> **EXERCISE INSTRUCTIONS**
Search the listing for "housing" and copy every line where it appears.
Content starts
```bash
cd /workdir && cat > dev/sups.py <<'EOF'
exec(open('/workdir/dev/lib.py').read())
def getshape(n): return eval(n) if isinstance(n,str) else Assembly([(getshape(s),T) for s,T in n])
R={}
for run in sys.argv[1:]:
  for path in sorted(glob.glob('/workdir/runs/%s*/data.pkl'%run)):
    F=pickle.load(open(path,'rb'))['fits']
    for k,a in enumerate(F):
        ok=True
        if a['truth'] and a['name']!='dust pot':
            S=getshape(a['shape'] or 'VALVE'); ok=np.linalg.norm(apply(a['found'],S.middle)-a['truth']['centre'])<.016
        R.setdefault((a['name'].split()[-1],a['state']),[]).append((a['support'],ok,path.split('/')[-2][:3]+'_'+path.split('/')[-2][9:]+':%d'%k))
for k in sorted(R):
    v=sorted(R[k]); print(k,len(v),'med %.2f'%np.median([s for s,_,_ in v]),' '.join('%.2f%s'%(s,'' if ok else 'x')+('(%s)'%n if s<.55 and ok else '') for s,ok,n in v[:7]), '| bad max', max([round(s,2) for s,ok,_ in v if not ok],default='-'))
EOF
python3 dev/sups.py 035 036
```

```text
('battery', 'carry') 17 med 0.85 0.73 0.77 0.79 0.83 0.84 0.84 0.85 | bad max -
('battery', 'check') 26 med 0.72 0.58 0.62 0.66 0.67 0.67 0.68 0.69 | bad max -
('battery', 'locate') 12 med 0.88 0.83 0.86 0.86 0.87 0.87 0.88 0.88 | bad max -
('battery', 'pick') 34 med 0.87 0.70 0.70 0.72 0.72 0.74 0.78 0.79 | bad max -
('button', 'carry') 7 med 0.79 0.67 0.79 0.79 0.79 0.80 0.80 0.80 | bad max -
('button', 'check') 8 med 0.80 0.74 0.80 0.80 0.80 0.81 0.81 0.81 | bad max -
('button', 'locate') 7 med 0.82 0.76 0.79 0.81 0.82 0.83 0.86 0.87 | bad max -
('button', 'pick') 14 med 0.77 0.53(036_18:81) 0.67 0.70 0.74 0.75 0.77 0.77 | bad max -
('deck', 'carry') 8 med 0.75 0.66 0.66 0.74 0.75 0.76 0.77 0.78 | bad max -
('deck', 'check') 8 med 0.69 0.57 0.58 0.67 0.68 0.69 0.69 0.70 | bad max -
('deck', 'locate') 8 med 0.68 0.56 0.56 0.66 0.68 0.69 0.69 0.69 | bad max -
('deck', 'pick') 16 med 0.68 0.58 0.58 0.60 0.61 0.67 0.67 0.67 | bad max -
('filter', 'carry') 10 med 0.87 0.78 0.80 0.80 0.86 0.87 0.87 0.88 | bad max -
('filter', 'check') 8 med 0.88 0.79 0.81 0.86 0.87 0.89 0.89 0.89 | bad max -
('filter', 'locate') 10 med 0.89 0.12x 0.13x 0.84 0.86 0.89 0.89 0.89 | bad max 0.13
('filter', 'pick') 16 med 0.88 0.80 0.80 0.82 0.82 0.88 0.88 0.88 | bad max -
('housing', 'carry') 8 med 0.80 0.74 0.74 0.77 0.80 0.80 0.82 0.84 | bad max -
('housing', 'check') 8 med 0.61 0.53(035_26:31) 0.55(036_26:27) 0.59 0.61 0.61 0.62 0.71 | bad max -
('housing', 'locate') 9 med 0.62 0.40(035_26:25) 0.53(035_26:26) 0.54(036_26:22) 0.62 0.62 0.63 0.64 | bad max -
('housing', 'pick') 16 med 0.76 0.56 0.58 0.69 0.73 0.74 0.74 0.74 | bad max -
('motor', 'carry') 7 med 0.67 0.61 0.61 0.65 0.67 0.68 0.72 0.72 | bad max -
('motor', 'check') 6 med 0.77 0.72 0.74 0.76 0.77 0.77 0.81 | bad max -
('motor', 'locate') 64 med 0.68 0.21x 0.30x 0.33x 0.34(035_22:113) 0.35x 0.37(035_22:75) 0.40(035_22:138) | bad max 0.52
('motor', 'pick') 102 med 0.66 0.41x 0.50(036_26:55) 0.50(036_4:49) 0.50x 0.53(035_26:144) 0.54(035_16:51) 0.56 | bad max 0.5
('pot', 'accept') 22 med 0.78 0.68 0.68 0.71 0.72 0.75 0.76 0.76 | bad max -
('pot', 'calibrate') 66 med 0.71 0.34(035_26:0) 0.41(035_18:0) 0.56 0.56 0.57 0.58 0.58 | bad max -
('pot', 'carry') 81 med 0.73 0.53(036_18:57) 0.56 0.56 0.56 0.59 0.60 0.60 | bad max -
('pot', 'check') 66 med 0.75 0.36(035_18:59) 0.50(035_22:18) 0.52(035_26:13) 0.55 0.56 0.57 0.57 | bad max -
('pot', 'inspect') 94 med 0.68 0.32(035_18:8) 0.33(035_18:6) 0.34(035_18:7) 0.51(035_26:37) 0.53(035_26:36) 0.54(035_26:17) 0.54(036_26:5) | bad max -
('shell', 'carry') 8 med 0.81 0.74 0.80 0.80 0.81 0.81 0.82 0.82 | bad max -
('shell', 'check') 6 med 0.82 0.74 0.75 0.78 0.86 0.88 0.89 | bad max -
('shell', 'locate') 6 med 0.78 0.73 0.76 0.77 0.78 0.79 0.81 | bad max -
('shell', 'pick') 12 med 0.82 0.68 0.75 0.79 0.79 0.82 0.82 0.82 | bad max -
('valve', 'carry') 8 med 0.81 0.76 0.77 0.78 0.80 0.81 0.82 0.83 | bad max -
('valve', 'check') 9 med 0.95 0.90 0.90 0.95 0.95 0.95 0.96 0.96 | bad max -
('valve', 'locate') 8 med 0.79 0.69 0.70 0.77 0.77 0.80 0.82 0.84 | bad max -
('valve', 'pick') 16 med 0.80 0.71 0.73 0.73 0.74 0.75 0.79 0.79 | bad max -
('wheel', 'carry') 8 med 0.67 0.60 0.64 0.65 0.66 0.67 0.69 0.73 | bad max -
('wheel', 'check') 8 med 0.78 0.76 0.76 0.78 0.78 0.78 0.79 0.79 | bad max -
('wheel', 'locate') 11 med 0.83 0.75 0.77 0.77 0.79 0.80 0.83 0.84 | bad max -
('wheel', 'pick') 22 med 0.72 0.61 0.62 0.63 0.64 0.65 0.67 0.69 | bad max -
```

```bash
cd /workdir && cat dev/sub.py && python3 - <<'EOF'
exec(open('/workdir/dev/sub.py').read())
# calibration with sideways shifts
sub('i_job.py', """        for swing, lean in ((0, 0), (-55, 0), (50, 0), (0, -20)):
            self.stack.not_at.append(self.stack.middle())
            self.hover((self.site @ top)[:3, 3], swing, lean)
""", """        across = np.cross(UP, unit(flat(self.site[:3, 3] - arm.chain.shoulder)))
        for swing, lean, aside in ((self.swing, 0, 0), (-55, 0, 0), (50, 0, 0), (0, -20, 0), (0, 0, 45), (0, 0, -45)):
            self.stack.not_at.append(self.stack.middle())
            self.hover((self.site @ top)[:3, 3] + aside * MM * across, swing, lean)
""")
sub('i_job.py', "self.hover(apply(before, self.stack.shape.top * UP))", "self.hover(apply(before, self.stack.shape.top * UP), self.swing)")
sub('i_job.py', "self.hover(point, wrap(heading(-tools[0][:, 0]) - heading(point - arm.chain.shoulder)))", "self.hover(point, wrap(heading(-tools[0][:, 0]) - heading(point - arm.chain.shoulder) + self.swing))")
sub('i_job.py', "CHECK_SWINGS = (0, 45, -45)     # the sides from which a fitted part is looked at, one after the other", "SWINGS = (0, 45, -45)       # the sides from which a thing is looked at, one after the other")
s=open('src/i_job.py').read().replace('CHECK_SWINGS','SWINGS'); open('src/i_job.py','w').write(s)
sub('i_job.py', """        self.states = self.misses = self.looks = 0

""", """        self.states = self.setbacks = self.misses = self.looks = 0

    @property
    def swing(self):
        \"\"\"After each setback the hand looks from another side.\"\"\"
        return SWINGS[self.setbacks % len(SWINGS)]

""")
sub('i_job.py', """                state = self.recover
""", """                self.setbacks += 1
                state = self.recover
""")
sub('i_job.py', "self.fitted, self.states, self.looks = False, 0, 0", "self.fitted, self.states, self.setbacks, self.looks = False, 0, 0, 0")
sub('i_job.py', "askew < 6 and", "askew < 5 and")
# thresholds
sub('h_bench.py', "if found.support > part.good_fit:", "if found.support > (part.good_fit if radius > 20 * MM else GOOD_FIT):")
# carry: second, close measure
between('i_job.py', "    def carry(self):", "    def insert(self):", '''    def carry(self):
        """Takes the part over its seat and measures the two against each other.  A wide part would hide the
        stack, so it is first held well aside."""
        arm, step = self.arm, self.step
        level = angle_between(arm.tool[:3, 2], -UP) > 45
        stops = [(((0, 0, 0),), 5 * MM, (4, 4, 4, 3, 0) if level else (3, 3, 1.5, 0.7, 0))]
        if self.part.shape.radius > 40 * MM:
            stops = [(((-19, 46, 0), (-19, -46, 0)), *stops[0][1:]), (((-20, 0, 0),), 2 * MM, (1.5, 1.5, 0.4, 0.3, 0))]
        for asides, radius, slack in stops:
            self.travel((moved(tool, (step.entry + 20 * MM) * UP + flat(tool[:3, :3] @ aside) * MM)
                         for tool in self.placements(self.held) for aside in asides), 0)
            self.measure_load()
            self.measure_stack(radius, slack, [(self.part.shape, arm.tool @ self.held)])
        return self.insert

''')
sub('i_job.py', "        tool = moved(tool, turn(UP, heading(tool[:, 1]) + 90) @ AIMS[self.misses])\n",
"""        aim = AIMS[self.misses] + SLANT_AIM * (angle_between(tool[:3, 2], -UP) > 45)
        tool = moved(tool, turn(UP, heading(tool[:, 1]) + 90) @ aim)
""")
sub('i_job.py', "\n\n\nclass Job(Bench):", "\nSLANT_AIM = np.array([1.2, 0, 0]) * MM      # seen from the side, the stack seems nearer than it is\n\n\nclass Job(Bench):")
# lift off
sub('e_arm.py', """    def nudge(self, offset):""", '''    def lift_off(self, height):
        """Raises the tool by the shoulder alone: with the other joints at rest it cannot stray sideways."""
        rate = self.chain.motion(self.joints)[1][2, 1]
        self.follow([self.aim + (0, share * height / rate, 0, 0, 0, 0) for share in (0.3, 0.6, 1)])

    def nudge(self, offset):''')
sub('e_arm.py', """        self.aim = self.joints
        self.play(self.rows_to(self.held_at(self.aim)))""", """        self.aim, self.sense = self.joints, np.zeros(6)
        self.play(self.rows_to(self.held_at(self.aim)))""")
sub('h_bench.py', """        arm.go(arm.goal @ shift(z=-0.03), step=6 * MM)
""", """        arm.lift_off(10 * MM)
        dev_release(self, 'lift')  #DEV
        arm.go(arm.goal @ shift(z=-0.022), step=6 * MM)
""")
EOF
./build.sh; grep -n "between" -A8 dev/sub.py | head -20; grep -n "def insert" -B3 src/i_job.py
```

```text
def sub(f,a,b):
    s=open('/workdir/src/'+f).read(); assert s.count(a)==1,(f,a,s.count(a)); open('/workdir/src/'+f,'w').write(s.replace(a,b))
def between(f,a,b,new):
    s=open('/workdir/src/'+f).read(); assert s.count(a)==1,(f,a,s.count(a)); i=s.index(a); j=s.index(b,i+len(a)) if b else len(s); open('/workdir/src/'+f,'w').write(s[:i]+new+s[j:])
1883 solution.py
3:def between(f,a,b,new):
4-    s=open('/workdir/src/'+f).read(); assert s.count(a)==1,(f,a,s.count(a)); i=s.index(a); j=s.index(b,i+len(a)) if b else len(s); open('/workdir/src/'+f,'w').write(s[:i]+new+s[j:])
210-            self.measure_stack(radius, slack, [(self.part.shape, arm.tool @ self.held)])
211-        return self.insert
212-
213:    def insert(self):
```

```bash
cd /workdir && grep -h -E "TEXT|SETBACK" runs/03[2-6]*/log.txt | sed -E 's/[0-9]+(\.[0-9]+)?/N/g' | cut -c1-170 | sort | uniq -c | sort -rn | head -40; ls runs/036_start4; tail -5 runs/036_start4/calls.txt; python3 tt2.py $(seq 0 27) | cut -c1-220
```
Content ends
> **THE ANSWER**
('housing', 'carry') 8 med 0.80 0.74 0.74 0.77 0.80 0.80 0.82 0.84 | bad max -
('housing', 'check') 8 med 0.61 0.53(035_26:31) 0.55(036_26:27) 0.59 0.61 0.61 0.62 0.71 | bad max -
('housing', 'locate') 9 med 0.62 0.40(035_26:25) 0.53(035_26:26) 0.54(036_26:22) 0.62 0.62 0.63 0.64 | bad max -
('housing', 'pick') 16 med 0.76 0.56 0.58 0.69 0.73 0.74 0.74 0.74 | bad max -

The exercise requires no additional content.